One Week After Warning of School Consolidations, AISD May Have Its First Target
Dobie Middle School low test scores create risk of TEA takeover
By Brant Bingamon, Fri., April 11, 2025
The press conference on April 4 at Dobie Middle School seemed like any other. It was arranged by local nonprofit Austin Voices for Education and Youth to celebrate the award of a million dollar grant for schools on the northeast side of town. The grant, known as a Promise Neighborhood grant and awarded by the U.S. Department of Education, will provide $1 million over the next two years to help kids with health care, food assistance, housing, and early education so they can do better in school.
The press conference took place in Dobie Middle School’s gym. Austin Voices’ executive director, Allen Weeks, acted as emcee. Students filled the bleachers. Elected officials spoke – County Judge Andy Brown, County Commissioner Brigid Shea, City Council Member Chito Vela, AISD Board President Lynn Boswell. Principal Roxanne Walker spoke. The school’s band and dance team performed. There were hugs and laughter when the program ended.
But just below the surface of the celebration lay a perceptible sense of anxiety and bitterness. The night before, Austin ISD had sent an email to Dobie Middle School’s parents, teachers, and staff, informing them that starting this August the school will either be handed over to a charter school organization or closed entirely.
The email, attributed to AISD Assistant Superintendent Angel Wilson, said that if student test scores at Dobie don’t significantly improve by the end of next school year – May 2026 – the state, through the Texas Education Agency, will be able to take over the entire school district, just as it has Houston ISD. “This means that they could replace our current locally elected board of trustees with a TEA-appointed board of managers and potentially hire a superintendent of their choice,” the email stated. “This is not a risk the district is willing to take.”
The email laid out three options: allowing Dobie Middle School to be taken over by a charter school approved by TEA, starting this summer; temporarily closing Dobie for a year to “reimagine” it; or closing the school permanently. According to the email, if the district takes the first option, it won’t be able to guarantee that Dobie’s teachers and staff will keep their jobs. If the district chooses the second or third options, students will be reassigned to other middle schools. Superintendent Matias Segura later told reporters the district will make a decision on Dobie by the end of the month. Between now and then there will be meetings with the community and with Principal Walker. Parents and students will be able to express their thoughts at meetings of the board of trustees tonight (April 10), at a meeting at the school on April 14, and in direct contact with Assistant Superintendent Wilson.
AISD spokespeople had not answered our questions about the likelihood of Dobie’s permanent closure, especially considering that the district is studying the consolidation of small schools like it, as of press time.
The threat to Dobie comes after the school underperformed over the last several years. Texas requires schools to test students in grades three through eight, and at the end of some high school courses, using its yearly test, the State of Texas Assessments of Academic Readiness. The STAAR results are used to grade students, schools, and entire school districts. If a single school in a district gets a D or F for five years in a row, TEA can take over management of the district.
Dobie received an F from TEA for the first time in 2019. The agency didn’t release school ratings in the four years that followed – first because of the COVID-19 pandemic, then because of lawsuits challenging the legality of the STAAR accountability system. Superintendent Segura told local media in a meeting after the Dobie press conference that the district believed the STAAR results would continue to be delayed, giving AISD time to turn the school’s scores around. But on April 3, a Texas appeals court allowed the ratings to be released. TEA hasn’t yet released them but, according to a post on AISD’s website, the district has data showing that when it does Dobie will receive F’s, putting the local school system at risk of being taken over by the state.

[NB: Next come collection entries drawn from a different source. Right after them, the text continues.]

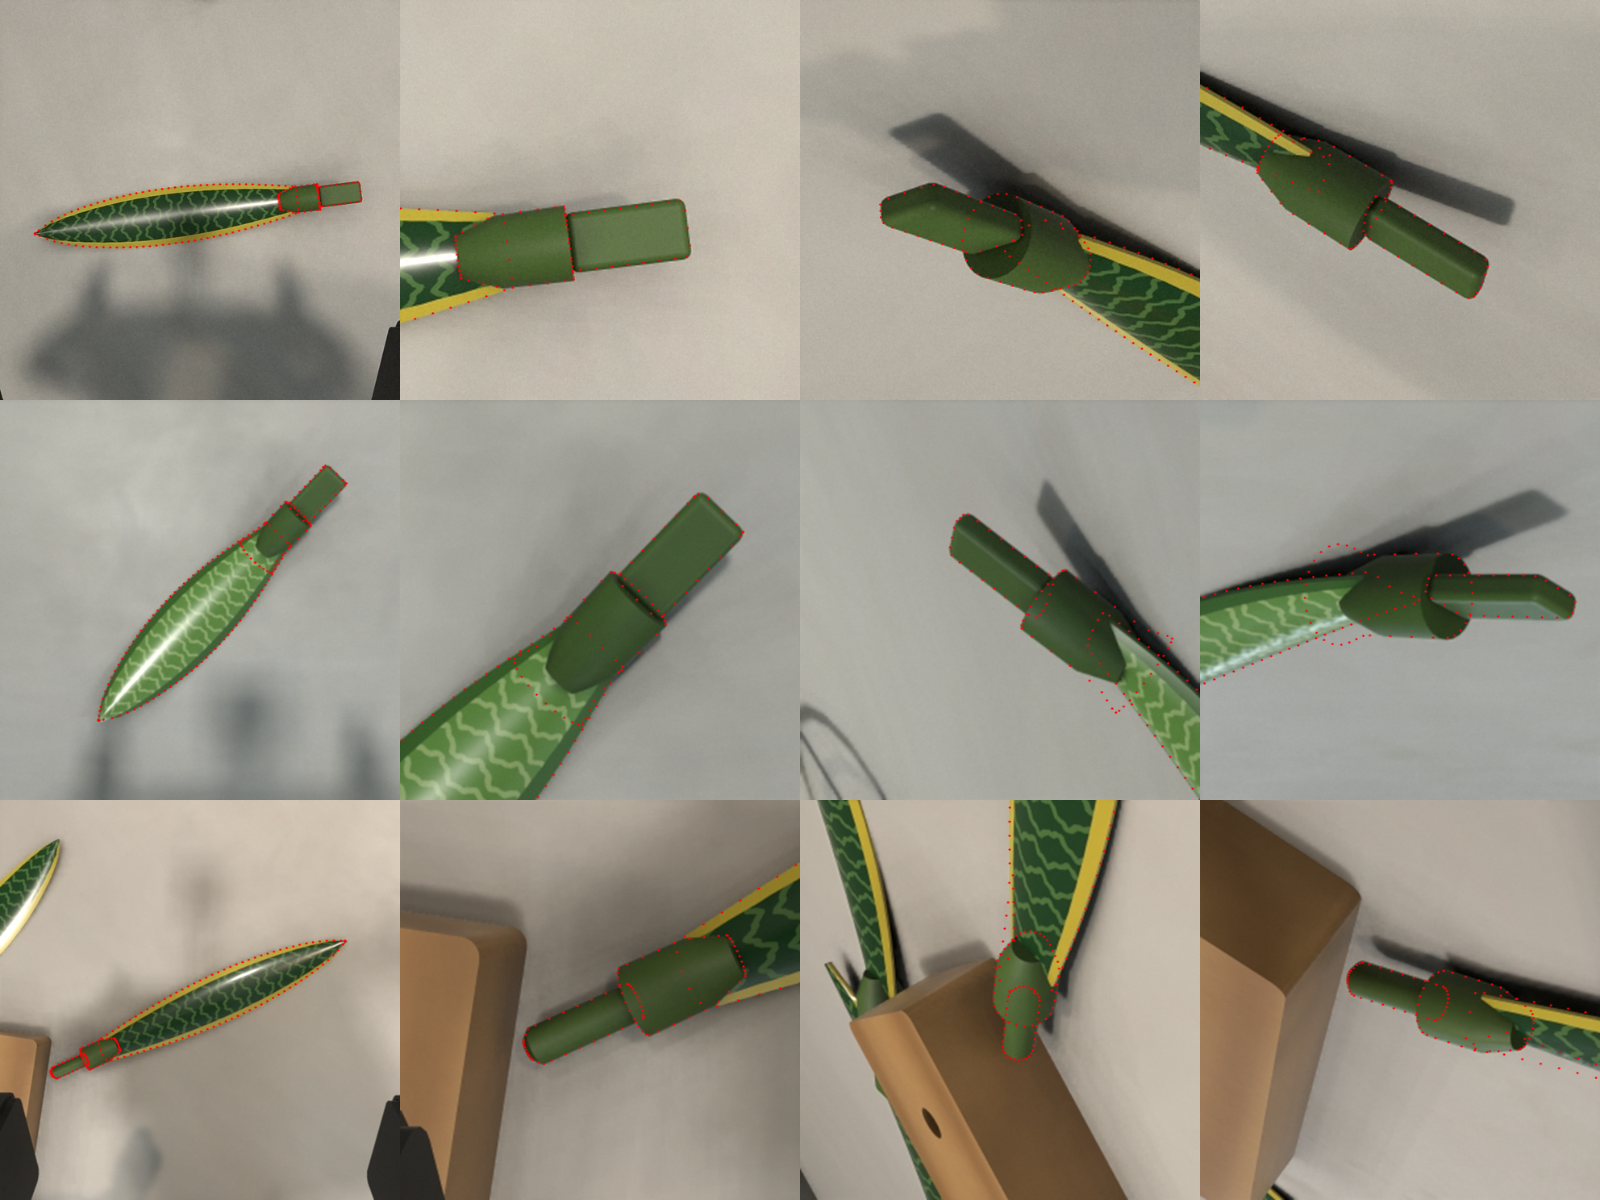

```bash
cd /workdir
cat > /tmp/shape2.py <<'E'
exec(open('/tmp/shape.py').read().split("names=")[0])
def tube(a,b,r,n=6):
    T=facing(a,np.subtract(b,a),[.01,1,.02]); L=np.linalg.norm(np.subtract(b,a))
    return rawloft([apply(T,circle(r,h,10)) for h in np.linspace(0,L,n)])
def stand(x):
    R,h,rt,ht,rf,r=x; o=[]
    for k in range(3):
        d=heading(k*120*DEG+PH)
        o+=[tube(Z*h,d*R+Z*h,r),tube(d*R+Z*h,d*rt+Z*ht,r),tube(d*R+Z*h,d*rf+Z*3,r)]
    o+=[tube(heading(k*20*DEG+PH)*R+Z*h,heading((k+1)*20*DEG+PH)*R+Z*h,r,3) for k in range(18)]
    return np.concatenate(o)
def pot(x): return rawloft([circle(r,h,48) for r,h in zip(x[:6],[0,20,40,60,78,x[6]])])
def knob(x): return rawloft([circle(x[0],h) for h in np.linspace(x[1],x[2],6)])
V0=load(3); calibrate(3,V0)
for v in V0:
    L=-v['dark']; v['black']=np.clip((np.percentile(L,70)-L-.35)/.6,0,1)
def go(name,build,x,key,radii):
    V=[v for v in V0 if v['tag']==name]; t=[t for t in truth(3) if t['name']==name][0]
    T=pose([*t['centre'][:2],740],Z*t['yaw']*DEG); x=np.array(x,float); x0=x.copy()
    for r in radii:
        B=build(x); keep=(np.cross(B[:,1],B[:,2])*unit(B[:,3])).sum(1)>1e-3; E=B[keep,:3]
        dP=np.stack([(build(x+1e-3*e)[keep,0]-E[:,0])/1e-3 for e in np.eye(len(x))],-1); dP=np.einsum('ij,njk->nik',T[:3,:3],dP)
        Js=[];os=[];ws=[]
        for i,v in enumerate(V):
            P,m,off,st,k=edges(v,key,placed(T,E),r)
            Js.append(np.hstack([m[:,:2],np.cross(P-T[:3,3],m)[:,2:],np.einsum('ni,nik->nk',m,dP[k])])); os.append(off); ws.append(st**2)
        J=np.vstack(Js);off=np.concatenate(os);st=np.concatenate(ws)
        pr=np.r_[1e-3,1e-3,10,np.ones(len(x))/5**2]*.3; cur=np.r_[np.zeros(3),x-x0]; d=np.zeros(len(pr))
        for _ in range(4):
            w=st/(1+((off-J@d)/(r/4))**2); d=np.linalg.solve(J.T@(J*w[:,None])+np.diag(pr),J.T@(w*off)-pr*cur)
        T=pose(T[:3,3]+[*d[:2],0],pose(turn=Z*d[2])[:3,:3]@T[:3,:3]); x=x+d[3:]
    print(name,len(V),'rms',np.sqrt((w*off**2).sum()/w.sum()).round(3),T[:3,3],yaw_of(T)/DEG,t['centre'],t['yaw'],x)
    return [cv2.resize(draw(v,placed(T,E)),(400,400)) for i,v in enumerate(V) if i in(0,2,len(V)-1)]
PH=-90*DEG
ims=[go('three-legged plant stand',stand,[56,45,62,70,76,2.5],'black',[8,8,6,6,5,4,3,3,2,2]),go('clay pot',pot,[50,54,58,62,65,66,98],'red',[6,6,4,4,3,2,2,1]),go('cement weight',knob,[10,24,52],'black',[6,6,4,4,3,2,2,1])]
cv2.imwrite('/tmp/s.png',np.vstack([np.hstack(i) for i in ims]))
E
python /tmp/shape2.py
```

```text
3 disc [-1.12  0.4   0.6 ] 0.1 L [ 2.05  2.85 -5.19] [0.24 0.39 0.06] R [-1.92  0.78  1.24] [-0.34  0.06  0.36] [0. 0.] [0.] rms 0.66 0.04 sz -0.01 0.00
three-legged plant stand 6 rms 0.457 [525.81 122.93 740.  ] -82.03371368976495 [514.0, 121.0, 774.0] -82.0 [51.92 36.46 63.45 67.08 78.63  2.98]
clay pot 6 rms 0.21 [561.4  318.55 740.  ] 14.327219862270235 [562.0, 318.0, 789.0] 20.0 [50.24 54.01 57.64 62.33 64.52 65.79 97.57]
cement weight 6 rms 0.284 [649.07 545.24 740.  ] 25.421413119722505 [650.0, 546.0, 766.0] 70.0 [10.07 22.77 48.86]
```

The Chronicle asked Segura about the legitimacy of the STAAR accountability system, which has been criticized at this year’s legislative session by Democratic and Republican legislators. Segura did not condemn STAAR outright but said, “You’re going to see schools across the state that were previously a B, and then all of a sudden they’re an F. You know – same students, same teachers. So why is that?”
At the Dobie press conference hours earlier, Allen Weeks was the only speaker to address what he called the elephant in the room, saying that he was feeling what the audience was feeling. He reminded them, however, that Austin Voices successfully fought to save Webb Middle School and Reagan High School from closure over the last 15 years. He promised to fight to save Dobie too.
“I know we’ve got a system that is broken,” Weeks said. “And Dobie Middle School, along with dozens of other schools around the state, is caught in this game. So we’re going to be working as hard as we can for you as a community. We’re going to stand up for Dobie.”